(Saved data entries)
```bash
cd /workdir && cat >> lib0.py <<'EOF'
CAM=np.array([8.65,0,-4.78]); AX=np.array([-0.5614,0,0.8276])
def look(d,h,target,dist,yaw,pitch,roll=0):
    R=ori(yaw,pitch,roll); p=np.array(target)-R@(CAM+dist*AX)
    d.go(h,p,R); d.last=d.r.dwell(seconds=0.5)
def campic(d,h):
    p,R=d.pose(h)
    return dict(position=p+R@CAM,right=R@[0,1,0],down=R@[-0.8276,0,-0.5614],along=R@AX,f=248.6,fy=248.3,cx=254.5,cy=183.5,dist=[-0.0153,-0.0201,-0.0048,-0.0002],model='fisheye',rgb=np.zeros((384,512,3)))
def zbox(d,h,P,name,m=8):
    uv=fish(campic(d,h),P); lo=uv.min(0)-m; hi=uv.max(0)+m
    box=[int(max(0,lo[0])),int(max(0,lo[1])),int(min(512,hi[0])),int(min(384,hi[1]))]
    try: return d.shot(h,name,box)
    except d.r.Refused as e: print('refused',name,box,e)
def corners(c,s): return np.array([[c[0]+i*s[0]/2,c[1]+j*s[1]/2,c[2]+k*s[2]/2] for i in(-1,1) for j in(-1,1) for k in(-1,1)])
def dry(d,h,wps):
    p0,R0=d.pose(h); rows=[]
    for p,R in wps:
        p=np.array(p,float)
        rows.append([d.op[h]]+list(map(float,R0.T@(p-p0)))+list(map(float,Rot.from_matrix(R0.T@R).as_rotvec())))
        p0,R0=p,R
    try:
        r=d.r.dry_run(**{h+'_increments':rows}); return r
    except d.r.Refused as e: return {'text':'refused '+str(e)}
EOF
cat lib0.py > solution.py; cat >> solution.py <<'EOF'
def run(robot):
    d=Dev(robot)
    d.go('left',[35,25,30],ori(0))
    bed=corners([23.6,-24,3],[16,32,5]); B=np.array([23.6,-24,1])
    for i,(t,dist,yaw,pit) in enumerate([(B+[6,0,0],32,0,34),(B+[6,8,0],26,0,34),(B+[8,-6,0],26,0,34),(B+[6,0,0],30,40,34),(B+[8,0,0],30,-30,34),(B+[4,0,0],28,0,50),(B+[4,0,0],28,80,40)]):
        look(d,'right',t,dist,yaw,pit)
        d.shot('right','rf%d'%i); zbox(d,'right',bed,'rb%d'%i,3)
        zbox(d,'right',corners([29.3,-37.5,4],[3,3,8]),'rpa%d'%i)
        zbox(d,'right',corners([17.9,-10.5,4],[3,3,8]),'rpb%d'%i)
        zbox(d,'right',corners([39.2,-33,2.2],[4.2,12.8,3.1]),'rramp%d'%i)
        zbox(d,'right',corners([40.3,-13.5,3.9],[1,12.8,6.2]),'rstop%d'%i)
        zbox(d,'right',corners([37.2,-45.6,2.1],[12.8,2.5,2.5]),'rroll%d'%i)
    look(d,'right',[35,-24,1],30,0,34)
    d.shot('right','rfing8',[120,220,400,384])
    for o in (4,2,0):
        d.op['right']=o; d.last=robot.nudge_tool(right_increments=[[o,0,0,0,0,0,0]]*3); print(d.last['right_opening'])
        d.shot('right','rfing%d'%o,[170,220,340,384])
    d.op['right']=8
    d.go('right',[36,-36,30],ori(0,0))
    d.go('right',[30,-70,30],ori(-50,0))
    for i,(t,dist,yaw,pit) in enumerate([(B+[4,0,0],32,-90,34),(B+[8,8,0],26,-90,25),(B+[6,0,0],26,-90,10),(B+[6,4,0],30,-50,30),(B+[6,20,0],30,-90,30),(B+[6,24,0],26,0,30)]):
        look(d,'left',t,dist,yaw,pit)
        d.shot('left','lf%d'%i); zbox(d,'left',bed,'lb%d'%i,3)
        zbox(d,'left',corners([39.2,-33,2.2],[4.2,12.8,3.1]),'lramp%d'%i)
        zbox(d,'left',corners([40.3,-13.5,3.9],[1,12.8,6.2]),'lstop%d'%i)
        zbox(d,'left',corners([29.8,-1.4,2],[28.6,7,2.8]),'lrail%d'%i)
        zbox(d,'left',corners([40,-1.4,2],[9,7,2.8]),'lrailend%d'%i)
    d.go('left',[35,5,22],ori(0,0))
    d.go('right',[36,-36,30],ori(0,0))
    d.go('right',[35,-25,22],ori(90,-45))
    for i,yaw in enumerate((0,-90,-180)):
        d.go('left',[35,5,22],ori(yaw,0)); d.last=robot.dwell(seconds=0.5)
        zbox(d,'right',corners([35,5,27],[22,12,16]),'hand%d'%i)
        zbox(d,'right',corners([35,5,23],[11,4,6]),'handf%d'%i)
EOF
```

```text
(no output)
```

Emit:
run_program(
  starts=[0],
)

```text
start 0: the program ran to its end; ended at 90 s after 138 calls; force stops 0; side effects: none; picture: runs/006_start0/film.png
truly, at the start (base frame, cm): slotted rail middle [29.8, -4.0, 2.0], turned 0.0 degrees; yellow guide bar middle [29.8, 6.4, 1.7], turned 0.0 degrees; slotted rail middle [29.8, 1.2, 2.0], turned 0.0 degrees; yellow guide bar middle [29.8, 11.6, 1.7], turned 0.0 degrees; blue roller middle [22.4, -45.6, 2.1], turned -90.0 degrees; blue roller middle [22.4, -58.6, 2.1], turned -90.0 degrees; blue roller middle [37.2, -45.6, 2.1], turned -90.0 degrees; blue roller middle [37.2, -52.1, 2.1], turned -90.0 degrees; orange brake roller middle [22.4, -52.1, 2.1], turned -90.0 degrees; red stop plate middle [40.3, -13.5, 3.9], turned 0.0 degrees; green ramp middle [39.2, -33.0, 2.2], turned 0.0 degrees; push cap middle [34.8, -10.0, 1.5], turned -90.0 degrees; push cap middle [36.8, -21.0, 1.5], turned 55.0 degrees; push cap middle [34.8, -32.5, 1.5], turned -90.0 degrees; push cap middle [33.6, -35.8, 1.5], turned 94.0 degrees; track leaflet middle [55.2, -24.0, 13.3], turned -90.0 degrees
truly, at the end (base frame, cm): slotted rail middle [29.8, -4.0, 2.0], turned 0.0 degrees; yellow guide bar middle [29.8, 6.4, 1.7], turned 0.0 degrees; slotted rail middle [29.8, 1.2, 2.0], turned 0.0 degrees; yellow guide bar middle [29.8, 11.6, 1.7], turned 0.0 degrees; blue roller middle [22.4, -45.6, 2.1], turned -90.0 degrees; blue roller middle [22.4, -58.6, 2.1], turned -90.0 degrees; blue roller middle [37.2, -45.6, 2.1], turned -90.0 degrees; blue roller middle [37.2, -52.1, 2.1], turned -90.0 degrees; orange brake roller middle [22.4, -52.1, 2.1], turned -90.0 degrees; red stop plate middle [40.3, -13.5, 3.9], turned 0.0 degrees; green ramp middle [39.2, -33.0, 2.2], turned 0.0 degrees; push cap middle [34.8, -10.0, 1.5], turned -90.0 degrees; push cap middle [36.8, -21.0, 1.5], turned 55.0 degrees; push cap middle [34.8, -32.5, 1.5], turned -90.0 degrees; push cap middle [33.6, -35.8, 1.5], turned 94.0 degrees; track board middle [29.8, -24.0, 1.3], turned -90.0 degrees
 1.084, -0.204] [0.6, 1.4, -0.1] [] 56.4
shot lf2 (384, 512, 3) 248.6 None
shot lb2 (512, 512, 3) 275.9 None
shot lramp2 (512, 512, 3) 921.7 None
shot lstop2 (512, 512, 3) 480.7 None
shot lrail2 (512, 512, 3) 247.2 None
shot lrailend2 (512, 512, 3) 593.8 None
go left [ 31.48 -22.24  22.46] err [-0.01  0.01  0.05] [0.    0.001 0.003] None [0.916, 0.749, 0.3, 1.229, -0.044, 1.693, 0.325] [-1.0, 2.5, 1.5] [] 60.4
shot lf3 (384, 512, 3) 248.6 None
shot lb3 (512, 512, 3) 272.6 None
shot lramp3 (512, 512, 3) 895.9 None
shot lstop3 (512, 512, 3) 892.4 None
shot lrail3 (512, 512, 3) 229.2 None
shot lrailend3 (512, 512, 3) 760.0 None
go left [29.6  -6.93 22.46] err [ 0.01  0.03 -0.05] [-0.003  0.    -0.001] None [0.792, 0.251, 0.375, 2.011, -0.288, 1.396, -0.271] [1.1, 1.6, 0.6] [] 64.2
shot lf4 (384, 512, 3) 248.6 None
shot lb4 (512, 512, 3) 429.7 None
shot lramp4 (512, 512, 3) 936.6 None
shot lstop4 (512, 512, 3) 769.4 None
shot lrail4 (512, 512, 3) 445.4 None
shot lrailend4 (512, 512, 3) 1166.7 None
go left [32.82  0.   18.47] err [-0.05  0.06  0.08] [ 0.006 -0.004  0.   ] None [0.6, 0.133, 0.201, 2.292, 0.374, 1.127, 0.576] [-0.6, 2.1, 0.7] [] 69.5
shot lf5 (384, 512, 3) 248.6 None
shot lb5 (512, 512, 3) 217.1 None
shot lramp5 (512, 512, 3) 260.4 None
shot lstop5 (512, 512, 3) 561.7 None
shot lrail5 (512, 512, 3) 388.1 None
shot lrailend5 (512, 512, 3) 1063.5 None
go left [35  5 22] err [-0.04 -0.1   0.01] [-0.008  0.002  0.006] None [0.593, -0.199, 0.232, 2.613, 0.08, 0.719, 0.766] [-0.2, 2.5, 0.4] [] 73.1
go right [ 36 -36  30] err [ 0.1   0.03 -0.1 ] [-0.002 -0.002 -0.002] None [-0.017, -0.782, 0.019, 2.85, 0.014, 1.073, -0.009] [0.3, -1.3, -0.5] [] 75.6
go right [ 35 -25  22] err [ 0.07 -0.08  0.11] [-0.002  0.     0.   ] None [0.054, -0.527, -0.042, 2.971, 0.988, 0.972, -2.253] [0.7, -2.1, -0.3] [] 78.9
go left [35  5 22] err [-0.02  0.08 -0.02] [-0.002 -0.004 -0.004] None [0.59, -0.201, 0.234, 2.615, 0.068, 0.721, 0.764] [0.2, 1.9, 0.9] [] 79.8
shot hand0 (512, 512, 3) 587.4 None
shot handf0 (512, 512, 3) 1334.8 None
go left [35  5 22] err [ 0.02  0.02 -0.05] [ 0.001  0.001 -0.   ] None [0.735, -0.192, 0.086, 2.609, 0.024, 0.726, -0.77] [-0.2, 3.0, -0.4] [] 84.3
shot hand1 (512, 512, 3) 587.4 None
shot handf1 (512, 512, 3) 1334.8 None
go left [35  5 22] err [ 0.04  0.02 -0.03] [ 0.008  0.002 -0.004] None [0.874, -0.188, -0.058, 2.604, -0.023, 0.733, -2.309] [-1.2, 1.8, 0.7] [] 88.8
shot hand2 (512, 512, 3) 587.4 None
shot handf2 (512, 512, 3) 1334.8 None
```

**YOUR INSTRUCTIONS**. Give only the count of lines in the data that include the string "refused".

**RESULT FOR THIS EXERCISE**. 2